Installation view of Carroll Dunham’s exhibition at Gladstone Gallery

More text, images and related links after the jump…


Carroll Dunham’s ‘(Hers) Day and Night #1′ via Gladstone Gallery

The paintings in this exhibition developed out of a series of tree paintings Dunham started in 2007. Two of the paintings included are of trees, with no figure present. In the other works, the figure is mainly abstracted, viewed only from behind and never fully presented. In one instance, a breast and an arm create a perpendicular frame of a desert scene; in another, a starry night sky peeps out from behind spread legs and an outlandish vagina.


Installation view of Carroll Dunham’s exhibition at Gladstone Gallery


Carroll Dunham’s ‘(Hers) Day and Night #2′ via Gladstone Gallery

Dunham’s process throughout the course of his career has been that of a sort of automatic painting, developing tropes and motifs through repetition and doodling.  His earlier works are wild and colorful surreal abstractions populated by strange figures and characters, with phalluses coming to prominence.  Eventually, a man appeared and the background noise faded. In Dunham’s exhibition at Gladstone Gallery in 2007, many of the paintings were crisp, angular shapes in flat yellow and greys. Here, the landscape is given prominence. Dunham said in a conversation with Phong Bui, “It’s almost similar to the way you might simultaneously be having the most intimate look at someone’s body parts and out of the other side of your eye see a tree way off in the distance—that collision of subjects and that collision of space.”

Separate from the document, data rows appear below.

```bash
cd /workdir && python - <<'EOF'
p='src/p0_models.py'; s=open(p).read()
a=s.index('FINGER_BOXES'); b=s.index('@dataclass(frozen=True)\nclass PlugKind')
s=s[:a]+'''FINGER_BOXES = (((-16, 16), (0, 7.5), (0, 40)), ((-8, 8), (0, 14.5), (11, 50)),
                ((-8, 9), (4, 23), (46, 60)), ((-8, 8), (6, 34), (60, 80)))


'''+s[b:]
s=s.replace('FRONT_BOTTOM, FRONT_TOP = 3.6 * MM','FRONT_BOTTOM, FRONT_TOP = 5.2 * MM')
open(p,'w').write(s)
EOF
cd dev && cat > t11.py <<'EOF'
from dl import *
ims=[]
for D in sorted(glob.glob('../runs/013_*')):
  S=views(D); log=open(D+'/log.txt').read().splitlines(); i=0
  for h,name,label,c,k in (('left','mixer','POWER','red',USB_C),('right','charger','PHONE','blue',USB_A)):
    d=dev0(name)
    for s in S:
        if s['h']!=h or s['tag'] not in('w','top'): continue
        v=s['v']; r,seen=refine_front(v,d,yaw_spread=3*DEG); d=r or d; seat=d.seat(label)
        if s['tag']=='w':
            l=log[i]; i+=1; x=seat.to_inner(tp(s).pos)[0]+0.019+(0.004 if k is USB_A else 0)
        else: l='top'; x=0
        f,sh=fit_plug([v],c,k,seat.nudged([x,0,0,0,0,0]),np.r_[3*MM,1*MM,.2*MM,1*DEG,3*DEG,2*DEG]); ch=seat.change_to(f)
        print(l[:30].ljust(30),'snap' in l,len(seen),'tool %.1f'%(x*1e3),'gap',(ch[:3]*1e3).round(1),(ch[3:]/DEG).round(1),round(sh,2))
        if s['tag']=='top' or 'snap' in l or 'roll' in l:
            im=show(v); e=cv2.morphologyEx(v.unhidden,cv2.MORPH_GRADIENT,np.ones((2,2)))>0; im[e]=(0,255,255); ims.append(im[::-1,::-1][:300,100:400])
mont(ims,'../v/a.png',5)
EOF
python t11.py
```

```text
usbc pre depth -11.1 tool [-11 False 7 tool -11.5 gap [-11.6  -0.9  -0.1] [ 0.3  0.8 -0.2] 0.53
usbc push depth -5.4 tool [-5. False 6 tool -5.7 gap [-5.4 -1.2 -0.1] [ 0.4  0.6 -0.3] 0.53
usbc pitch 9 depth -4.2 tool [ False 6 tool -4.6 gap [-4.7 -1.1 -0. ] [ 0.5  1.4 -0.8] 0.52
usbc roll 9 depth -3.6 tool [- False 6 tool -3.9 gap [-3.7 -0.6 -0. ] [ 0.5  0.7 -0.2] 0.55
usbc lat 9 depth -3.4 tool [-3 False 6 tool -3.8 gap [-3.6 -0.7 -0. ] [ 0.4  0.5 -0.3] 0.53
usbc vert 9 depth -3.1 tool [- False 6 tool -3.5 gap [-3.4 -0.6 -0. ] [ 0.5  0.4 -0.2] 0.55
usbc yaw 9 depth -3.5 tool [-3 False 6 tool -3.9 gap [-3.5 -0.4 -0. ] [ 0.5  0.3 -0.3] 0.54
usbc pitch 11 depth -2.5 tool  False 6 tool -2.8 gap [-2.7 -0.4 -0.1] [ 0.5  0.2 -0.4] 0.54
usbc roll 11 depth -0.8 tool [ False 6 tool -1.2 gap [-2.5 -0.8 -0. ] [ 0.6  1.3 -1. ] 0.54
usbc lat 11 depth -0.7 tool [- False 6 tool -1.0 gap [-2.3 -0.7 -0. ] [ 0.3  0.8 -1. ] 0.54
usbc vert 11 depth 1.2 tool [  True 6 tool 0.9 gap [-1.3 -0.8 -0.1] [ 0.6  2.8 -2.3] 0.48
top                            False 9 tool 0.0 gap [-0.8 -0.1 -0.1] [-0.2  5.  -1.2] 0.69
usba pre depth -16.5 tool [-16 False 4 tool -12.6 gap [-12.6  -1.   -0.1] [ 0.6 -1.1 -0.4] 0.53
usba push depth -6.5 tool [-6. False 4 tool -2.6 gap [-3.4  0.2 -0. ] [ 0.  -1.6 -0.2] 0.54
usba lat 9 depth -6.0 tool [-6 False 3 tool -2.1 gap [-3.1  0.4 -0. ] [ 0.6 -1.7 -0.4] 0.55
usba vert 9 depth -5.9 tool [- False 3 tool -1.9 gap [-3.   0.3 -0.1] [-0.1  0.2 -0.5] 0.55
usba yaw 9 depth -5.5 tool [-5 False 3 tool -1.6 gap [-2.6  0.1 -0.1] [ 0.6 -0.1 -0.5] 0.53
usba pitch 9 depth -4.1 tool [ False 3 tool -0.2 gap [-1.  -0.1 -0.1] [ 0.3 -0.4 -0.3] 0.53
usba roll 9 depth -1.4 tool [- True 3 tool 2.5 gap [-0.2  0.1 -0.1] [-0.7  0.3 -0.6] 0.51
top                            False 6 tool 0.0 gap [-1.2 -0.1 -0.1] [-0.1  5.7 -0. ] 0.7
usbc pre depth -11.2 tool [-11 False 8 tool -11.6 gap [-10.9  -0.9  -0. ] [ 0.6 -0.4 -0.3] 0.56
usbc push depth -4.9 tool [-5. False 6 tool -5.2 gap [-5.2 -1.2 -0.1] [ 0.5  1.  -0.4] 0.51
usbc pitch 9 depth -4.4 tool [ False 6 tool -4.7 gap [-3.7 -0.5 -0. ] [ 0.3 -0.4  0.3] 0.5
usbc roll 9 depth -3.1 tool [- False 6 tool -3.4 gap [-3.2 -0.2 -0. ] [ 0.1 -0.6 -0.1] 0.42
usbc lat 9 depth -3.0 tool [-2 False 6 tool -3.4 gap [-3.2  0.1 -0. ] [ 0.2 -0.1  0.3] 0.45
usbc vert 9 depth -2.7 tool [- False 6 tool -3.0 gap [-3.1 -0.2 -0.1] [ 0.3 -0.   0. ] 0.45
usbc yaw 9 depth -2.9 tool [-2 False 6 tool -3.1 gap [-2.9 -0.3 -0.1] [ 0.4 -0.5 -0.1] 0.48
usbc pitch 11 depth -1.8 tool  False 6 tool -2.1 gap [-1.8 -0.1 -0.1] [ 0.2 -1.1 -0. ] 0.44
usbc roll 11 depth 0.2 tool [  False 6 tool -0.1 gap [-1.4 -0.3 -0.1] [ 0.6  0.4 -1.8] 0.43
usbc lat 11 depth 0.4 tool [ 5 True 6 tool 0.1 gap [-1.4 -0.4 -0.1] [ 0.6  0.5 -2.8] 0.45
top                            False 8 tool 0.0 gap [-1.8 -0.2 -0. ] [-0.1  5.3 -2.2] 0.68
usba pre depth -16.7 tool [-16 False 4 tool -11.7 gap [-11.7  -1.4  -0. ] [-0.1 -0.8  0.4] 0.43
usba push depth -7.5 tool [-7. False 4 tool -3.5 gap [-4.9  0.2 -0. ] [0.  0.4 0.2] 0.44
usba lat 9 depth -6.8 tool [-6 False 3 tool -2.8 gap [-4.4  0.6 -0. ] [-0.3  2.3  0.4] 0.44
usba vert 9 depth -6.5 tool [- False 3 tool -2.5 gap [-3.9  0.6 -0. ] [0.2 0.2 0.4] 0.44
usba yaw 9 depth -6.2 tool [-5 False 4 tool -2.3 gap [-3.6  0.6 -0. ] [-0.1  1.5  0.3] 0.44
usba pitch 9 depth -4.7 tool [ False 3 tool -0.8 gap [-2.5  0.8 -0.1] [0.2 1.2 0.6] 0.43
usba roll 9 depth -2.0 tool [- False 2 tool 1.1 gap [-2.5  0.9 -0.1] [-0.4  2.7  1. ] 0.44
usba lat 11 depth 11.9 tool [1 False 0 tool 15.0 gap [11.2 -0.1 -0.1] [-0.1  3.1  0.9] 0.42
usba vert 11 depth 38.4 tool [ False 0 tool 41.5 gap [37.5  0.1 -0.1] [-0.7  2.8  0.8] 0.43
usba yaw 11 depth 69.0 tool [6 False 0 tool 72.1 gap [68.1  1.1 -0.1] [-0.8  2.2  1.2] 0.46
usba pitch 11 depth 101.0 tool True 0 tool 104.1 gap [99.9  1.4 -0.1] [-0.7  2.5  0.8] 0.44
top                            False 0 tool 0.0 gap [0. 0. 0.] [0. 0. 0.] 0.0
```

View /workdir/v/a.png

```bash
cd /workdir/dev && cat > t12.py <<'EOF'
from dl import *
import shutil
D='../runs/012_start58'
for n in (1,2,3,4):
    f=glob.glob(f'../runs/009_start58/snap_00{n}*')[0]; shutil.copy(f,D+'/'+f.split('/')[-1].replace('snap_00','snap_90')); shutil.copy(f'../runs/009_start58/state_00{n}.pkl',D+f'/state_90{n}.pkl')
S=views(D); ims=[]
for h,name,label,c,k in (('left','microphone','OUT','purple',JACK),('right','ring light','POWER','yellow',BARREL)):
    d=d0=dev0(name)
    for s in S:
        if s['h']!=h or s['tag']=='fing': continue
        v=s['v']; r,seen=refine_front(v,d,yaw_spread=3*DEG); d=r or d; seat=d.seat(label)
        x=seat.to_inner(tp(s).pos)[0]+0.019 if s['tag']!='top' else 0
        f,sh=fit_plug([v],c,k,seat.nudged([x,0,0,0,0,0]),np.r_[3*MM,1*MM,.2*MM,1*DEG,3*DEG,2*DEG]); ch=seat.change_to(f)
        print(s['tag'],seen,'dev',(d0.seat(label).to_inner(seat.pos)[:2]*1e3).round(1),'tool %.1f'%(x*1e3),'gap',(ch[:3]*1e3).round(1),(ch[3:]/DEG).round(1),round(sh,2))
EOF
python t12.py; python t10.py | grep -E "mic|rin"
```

Installation view of Carroll Dunham’s exhibition at Gladstone Gallery


Carroll Dunham’s ‘Bather / Night’ via Gladstone Gallery


Carroll Dunham’s ‘(Hers) Day and Night #3′ via Gladstone Gallery


Installation view of Carroll Dunham’s exhibition at Gladstone Gallery


Carroll Dunham’s ‘(Hers) Day and Night #4′ via Gladstone Gallery


Carroll Dunham’s ‘Bather (one)’ via Gladstone Gallery


Installation view of Carroll Dunham’s exhibition at Gladstone Gallery


Carroll Dunham’s ‘(Hers) Day and Night #5′ via Gladstone Gallery


Carroll Dunham’s ‘Tree with Red Flowers’ via Gladstone Gallery


Installation view of Carroll Dunham’s exhibition at Gladstone Gallery


Carroll Dunham’s ‘(Hers) Day and Night #6′ via Gladstone Gallery


Installation view of Carroll Dunham’s exhibition at Gladstone Gallery

Related Links:
Carroll Dunham [Gladstone Gallery]
CARROLL DUNHAM In Conversation with Phong Bui [Brooklyn Rail]
Carroll Dunham’s Inner Child [More Intelligent Life]
Carroll Dunham [New York]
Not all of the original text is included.